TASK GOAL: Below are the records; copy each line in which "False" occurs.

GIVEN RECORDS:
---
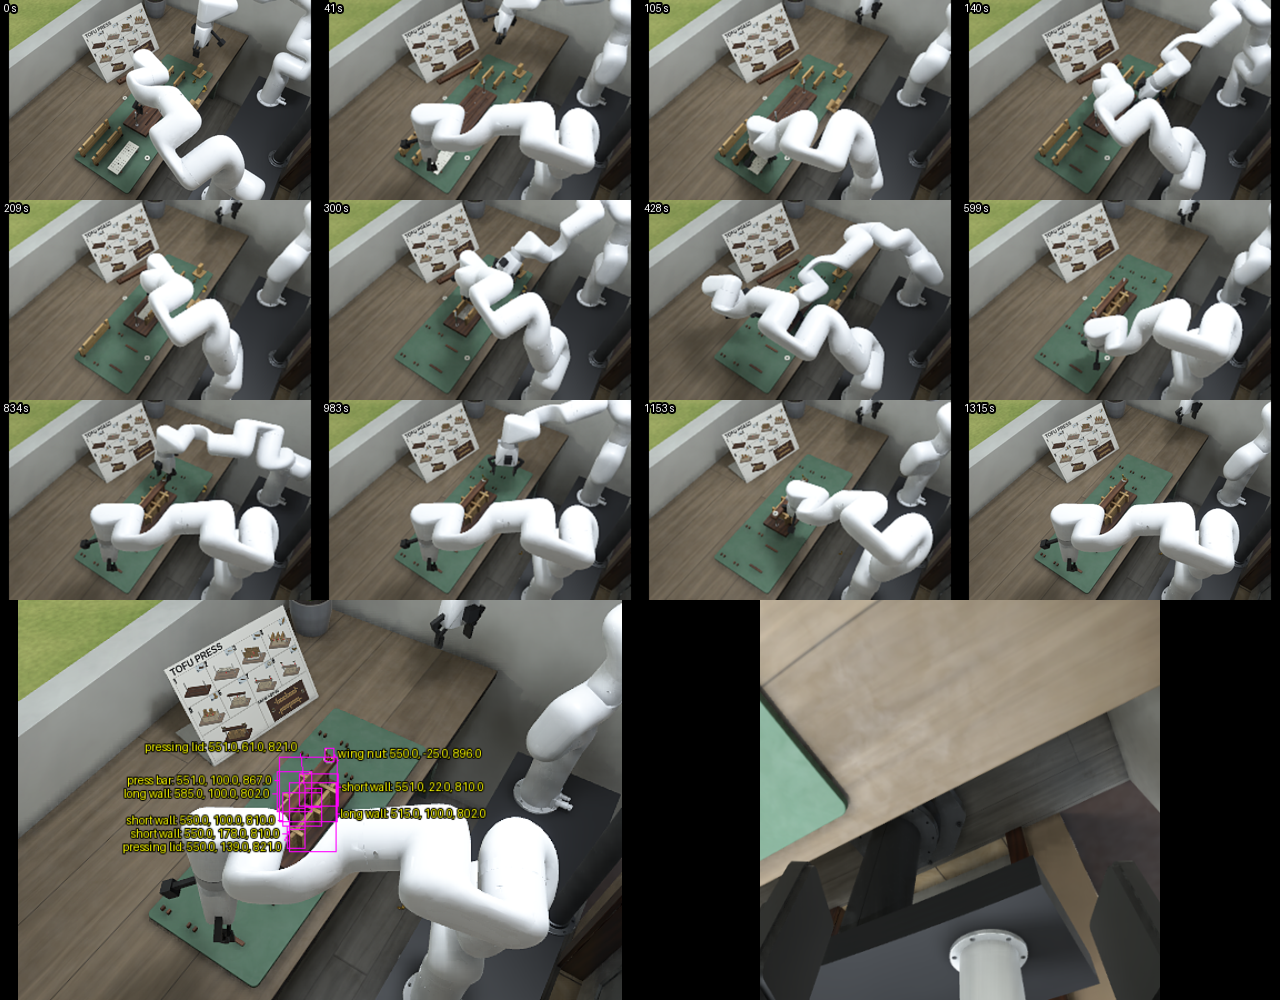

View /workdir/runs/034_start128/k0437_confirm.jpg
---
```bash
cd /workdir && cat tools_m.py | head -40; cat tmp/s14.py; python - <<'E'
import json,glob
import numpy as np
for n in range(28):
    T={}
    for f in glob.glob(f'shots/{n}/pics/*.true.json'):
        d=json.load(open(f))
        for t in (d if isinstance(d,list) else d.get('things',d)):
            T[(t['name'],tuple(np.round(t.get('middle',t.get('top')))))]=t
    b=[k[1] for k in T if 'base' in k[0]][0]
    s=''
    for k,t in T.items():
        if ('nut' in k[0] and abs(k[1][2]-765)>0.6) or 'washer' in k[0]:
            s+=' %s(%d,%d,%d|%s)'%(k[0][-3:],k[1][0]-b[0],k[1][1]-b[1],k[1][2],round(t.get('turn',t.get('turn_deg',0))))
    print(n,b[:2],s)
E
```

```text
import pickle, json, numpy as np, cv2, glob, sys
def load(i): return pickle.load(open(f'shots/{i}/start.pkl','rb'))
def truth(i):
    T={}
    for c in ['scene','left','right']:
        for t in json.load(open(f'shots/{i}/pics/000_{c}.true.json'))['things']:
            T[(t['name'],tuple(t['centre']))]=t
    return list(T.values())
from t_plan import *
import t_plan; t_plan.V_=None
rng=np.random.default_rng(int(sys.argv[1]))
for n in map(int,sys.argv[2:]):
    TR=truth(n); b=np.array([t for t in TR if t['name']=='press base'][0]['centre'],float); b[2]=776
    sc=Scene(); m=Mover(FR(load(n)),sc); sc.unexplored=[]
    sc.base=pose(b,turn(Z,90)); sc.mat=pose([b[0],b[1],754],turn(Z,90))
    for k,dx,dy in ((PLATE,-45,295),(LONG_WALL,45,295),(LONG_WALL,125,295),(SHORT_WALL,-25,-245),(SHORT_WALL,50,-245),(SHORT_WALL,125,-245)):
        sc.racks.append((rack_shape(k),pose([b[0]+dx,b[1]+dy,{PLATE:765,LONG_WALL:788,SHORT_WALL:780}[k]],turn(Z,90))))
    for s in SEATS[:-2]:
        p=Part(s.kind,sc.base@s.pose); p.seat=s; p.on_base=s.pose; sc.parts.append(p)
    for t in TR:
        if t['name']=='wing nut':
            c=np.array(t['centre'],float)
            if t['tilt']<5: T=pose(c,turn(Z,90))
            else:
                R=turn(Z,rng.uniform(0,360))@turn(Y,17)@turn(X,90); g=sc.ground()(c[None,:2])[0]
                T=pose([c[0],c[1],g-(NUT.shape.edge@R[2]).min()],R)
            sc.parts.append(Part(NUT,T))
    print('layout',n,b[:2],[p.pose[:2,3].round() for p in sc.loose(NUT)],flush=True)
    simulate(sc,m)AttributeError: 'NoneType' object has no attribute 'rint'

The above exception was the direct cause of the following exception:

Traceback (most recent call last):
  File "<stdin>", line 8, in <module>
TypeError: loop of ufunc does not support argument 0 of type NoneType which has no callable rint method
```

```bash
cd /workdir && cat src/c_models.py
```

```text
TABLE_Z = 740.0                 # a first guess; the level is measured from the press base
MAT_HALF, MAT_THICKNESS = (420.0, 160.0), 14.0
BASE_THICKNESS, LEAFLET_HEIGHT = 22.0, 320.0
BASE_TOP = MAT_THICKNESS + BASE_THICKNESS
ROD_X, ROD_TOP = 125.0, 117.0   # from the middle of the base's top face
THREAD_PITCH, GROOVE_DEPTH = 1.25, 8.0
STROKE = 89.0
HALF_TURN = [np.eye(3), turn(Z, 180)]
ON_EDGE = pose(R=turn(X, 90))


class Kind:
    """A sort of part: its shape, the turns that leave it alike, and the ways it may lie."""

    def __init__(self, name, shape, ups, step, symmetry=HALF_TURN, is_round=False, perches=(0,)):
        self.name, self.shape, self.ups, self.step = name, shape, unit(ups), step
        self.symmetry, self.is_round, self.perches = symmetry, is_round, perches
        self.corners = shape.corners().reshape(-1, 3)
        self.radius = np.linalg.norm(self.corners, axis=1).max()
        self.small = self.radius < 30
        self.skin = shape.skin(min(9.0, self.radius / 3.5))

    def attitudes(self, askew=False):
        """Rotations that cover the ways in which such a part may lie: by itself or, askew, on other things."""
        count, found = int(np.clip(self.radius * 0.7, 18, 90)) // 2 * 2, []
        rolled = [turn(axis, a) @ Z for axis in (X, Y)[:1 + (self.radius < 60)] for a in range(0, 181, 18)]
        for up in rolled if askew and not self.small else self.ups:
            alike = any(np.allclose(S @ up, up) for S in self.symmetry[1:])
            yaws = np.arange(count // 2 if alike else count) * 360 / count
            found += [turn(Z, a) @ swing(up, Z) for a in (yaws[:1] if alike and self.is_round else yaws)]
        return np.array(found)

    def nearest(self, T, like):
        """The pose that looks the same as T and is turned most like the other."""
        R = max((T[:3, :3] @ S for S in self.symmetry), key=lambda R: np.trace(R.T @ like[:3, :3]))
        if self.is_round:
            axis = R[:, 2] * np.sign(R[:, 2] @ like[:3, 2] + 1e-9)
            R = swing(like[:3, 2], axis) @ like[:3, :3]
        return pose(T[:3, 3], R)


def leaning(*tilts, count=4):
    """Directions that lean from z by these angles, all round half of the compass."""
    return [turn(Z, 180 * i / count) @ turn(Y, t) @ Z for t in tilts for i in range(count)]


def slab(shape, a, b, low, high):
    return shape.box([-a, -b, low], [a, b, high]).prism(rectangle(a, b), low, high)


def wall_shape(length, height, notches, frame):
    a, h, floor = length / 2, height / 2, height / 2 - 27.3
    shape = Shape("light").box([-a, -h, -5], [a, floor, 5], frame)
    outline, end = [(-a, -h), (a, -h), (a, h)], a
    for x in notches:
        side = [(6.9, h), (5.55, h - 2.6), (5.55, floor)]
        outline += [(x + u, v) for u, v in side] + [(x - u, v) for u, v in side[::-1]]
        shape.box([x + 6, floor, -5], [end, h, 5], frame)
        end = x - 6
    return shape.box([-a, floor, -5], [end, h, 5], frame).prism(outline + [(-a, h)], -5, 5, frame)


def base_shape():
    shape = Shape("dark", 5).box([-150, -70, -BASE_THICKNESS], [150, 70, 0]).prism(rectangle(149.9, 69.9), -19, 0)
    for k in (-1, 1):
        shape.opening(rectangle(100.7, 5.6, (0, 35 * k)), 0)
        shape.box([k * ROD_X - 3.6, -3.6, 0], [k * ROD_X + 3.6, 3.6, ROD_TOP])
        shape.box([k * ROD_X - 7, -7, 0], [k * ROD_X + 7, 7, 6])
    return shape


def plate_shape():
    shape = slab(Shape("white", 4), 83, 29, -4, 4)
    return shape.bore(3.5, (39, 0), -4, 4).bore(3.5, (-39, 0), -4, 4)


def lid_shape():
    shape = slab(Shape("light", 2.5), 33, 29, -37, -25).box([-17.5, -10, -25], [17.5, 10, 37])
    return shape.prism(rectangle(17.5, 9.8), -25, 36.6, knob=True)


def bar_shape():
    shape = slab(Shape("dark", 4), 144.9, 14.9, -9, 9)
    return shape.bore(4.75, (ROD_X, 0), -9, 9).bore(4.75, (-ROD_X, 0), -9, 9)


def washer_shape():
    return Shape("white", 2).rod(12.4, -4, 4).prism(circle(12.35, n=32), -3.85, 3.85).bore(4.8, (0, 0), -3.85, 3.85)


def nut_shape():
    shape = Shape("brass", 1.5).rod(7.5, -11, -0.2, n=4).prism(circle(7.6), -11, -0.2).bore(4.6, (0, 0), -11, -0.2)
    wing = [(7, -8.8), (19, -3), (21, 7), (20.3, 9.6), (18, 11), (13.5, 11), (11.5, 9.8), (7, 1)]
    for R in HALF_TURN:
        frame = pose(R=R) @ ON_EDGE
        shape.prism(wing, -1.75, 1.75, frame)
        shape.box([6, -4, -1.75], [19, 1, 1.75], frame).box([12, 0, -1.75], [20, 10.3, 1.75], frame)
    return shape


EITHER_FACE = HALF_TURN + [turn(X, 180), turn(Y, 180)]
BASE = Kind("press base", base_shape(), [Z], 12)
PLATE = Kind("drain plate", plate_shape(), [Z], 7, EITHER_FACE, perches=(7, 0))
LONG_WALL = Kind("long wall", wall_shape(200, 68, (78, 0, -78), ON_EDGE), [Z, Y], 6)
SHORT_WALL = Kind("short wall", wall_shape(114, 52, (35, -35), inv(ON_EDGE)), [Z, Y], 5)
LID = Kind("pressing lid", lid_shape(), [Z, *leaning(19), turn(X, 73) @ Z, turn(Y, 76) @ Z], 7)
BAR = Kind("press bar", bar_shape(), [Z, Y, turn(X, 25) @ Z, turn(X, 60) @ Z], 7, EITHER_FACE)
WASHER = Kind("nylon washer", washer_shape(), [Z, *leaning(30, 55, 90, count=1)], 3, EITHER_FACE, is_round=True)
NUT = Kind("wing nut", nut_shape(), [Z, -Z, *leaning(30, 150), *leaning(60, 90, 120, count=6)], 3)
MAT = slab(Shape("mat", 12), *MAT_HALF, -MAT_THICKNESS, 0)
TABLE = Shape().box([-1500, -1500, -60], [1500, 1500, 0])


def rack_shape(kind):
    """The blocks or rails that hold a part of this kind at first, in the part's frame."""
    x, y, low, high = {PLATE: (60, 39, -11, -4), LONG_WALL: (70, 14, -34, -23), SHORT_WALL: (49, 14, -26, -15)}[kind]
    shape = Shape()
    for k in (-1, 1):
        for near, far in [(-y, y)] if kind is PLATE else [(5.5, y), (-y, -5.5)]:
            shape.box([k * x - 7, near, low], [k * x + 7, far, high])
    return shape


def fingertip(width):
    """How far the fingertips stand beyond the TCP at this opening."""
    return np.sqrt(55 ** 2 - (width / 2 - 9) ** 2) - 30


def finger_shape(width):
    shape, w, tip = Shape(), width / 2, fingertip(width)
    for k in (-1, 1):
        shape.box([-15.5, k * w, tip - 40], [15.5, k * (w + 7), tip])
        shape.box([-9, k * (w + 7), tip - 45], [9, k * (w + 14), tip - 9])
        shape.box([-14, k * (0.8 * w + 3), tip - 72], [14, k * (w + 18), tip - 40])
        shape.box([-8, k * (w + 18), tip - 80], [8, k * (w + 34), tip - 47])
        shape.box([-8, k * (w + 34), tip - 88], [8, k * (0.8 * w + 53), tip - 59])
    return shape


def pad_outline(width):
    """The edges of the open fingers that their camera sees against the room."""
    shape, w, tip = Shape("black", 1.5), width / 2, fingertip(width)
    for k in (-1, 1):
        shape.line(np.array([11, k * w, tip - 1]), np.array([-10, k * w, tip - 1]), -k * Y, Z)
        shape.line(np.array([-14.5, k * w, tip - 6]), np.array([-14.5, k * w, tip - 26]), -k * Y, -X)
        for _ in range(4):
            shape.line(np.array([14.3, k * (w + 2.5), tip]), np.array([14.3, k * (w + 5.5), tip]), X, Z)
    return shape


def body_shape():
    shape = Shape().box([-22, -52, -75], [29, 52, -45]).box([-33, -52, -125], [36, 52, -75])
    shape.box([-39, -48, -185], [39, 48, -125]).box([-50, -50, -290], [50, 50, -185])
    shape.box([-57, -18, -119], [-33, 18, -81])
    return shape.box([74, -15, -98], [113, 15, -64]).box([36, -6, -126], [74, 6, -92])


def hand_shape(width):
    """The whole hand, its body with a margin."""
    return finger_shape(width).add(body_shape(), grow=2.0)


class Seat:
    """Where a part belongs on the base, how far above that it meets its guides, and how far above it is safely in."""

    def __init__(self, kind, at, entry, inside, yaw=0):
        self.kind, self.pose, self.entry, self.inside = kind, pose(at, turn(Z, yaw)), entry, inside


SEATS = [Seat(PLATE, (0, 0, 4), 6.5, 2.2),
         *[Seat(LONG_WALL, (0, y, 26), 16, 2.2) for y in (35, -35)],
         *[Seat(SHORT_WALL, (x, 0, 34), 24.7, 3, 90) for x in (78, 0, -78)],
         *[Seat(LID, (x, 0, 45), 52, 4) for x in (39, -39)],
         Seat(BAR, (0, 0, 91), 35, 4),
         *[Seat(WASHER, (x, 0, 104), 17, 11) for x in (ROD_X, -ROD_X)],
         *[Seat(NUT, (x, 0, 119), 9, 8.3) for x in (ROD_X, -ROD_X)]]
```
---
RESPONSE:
    def __init__(self, name, shape, ups, step, symmetry=HALF_TURN, is_round=False, perches=(0,)):
    def attitudes(self, askew=False):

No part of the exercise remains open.